Was mich sehr beeindruckt hat: Die Beschreibung des abschließenden und entscheidenden Rennens auf der AVUS (Automobil-Verkehrs- und Übungs-Straße) in Berlin ist eine richtige Live-Berichterstattung. Man kann sie sich quasi im Radio vorstellen. Das hätte ich nicht erwartet. Macht sich sehr gut als Abschluss der Rallye.

Eines ist mir in diesem Buch jedoch nicht gelungen: Irgendeinen Charakter aus beliebten Reihen oder anderen Büchern von Andrea Schacht zu finden (Almut zum Beispiel wurde ja in mehreren Büchern erwähnt). Vielleicht habe ich es übersehen. Falls euch etwas auffällt, würde ich mich freuen, wenn ihr es mir verratet.

Wie ihr meinen Worten sicherlich entnehmen könnt, gehört dieses Buch eindeutig zu meinen Favoriten 2014. Ich war stundenlang gefangen in Emmalous und Alastairs Geschichte, die einige überraschende Wendungen nimmt, und bin sicher, wenn ihr die historischen Romane von Andrea Schacht mögt, wird es euch genauso gehen. Ich hatte keine Ahnung, was mich erwartet, und wurde aufs Positivste überrascht. Von mir gibt es einen ganz eindeutigen Daumen nach oben und massig Sternchen!

Die Aufmachung von „Triumph des Himmels“ ist wirklich schön und hochwertig, ein Buch, das man nach dem Lesen gerne ins Regal stellt – in meinem Fall direkt neben Almut und Alyss. Ich denke, die Godesbergerin Emmalou wird sich neben diesen starken Frauen aus Köln sehr wohl fühlen.

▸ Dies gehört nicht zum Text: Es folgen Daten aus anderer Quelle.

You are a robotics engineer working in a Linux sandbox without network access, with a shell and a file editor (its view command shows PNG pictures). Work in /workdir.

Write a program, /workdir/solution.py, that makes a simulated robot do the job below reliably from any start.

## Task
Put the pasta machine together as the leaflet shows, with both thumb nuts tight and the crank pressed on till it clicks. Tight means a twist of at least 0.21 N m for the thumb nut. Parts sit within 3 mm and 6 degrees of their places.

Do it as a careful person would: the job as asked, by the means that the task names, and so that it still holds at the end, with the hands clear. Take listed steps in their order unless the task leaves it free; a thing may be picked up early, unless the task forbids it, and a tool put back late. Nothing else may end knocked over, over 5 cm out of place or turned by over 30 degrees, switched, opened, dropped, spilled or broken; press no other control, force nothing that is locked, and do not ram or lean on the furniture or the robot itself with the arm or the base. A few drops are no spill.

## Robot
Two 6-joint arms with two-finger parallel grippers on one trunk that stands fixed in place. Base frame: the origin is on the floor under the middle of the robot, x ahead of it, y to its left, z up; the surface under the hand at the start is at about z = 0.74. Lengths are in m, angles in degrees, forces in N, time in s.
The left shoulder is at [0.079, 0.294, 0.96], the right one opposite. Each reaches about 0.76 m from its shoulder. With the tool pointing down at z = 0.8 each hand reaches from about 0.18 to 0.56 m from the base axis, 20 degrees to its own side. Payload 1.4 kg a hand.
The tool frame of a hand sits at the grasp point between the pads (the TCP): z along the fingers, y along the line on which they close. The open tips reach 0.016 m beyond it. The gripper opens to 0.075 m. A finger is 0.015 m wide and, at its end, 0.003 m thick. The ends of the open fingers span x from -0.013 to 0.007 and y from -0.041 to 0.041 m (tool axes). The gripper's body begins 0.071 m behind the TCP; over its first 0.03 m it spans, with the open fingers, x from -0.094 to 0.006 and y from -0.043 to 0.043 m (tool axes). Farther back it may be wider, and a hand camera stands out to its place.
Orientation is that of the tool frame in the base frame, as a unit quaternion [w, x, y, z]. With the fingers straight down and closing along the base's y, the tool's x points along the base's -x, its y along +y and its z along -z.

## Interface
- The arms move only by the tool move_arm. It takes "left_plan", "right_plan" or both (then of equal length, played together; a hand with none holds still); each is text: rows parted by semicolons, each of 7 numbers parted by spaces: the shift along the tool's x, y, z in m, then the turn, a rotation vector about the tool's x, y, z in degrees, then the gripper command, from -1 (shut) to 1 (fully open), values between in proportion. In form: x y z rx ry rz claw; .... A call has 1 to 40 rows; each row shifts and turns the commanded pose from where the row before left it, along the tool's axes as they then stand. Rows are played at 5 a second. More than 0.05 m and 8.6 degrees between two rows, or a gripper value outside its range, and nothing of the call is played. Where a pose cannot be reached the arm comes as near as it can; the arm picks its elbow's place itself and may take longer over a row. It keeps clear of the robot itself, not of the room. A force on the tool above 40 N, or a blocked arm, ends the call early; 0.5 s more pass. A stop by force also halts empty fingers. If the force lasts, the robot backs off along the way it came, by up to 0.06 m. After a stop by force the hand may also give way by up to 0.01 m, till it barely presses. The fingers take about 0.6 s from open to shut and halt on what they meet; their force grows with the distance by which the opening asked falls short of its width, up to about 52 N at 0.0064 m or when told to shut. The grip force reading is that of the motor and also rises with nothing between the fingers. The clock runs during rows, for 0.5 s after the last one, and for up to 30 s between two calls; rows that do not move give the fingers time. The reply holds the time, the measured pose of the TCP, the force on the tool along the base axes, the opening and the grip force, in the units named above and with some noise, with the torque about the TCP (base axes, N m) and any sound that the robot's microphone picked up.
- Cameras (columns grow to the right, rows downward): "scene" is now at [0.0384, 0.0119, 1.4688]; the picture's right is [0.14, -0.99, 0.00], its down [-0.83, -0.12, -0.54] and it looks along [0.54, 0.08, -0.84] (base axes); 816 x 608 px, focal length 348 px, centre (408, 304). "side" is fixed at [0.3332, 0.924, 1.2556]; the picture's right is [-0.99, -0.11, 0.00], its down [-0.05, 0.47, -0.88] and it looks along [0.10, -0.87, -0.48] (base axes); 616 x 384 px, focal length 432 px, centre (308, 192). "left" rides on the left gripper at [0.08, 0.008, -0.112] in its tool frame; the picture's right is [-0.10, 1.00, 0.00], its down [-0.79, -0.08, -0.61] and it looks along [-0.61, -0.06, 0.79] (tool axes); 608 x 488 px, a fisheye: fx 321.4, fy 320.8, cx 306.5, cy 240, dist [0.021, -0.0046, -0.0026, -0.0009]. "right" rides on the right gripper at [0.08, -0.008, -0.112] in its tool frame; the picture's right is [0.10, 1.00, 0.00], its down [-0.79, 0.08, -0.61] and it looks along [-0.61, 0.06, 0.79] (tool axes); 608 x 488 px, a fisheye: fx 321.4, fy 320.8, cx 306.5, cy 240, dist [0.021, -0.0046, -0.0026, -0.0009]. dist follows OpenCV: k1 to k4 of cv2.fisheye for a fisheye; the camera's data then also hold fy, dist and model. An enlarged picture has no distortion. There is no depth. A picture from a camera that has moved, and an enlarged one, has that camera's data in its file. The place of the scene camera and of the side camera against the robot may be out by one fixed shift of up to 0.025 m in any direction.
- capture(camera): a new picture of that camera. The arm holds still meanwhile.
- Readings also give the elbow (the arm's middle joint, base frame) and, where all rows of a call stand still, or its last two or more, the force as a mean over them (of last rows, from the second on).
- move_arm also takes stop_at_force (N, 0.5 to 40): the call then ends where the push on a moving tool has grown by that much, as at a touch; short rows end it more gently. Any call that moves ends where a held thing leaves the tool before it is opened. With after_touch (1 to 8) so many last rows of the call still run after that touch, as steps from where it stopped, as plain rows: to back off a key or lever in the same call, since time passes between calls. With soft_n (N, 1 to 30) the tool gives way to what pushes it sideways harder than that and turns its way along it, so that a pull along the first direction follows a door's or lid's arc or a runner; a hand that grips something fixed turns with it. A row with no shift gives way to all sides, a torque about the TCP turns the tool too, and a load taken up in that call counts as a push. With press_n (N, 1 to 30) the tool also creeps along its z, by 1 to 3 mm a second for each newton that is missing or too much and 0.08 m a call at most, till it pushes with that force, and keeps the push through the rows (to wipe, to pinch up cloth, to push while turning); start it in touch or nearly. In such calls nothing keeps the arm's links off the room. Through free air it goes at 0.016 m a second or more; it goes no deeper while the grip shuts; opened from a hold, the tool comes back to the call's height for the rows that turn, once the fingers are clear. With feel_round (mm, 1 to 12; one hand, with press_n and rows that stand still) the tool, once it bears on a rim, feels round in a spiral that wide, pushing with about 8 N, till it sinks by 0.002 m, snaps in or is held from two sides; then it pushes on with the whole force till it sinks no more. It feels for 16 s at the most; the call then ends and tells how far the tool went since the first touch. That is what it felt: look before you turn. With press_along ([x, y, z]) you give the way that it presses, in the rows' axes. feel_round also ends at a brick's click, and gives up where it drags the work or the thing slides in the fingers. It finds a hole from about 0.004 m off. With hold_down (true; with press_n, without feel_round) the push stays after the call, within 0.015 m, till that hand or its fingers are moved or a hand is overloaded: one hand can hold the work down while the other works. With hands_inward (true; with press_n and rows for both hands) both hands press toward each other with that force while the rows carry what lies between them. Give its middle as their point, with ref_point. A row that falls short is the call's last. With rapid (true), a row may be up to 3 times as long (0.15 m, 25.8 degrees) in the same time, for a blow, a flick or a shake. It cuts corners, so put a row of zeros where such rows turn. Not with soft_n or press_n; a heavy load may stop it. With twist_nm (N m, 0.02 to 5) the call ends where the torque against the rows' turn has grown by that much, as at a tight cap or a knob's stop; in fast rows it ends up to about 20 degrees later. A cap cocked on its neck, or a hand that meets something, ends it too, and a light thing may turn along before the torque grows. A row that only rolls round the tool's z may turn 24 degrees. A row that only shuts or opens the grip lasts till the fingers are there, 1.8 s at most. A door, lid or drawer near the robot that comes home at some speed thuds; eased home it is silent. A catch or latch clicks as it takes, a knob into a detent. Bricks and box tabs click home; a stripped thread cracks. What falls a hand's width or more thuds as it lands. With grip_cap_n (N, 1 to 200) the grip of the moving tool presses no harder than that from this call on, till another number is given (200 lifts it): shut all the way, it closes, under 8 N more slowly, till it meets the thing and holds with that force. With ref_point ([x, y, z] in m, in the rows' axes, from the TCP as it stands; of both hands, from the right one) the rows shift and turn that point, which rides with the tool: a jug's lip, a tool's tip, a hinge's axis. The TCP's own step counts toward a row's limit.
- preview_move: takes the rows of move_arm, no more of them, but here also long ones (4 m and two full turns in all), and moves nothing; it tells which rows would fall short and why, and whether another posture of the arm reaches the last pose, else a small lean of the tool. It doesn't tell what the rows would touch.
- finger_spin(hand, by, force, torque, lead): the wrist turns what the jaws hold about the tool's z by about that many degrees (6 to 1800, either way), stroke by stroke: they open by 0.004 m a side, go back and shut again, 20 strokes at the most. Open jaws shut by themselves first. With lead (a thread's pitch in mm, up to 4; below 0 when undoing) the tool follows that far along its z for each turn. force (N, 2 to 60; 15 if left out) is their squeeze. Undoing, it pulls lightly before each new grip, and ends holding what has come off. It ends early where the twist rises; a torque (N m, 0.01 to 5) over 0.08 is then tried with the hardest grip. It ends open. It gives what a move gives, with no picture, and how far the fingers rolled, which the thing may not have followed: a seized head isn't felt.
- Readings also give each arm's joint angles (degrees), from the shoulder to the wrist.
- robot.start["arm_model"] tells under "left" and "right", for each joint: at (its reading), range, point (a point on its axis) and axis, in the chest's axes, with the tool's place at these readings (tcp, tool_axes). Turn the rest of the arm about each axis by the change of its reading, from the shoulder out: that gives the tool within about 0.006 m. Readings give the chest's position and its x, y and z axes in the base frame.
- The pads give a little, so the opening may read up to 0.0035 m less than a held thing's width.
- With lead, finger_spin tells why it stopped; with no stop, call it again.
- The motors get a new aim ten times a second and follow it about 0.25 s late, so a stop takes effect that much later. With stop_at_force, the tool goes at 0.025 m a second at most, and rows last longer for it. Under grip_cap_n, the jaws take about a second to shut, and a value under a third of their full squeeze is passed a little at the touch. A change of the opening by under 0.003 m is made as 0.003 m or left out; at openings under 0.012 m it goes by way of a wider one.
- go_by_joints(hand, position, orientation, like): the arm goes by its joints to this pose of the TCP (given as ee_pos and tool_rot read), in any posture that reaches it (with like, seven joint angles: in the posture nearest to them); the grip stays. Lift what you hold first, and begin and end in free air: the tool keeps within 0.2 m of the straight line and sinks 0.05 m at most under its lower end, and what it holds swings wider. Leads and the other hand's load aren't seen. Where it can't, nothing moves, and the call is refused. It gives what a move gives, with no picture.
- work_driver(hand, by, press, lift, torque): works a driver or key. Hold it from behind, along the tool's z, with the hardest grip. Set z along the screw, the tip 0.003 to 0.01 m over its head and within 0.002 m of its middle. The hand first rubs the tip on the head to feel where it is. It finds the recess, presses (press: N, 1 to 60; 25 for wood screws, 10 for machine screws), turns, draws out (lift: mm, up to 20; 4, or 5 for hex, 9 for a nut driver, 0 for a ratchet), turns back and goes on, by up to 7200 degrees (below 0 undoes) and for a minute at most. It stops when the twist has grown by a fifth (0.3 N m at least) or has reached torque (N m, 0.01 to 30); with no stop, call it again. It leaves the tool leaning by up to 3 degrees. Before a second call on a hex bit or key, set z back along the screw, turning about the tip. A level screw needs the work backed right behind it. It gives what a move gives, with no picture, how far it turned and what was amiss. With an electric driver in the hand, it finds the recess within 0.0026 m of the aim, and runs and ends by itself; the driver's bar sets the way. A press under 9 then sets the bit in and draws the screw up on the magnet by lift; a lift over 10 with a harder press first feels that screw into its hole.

Weitere Infos, Bestellmöglichkeiten und eine Leseprobe findet ihr direkt auf der Seite von blanvalet. Ich bedanke mich herzlich für das Rezensionsexemplar!

So, und nun bleibt mir nur noch eins zu sagen: Lest es selbst, wenn ihr Lust auf einen spannenden historischen Roman habt. Viel Spaß und einen schönen Sonntag Abend!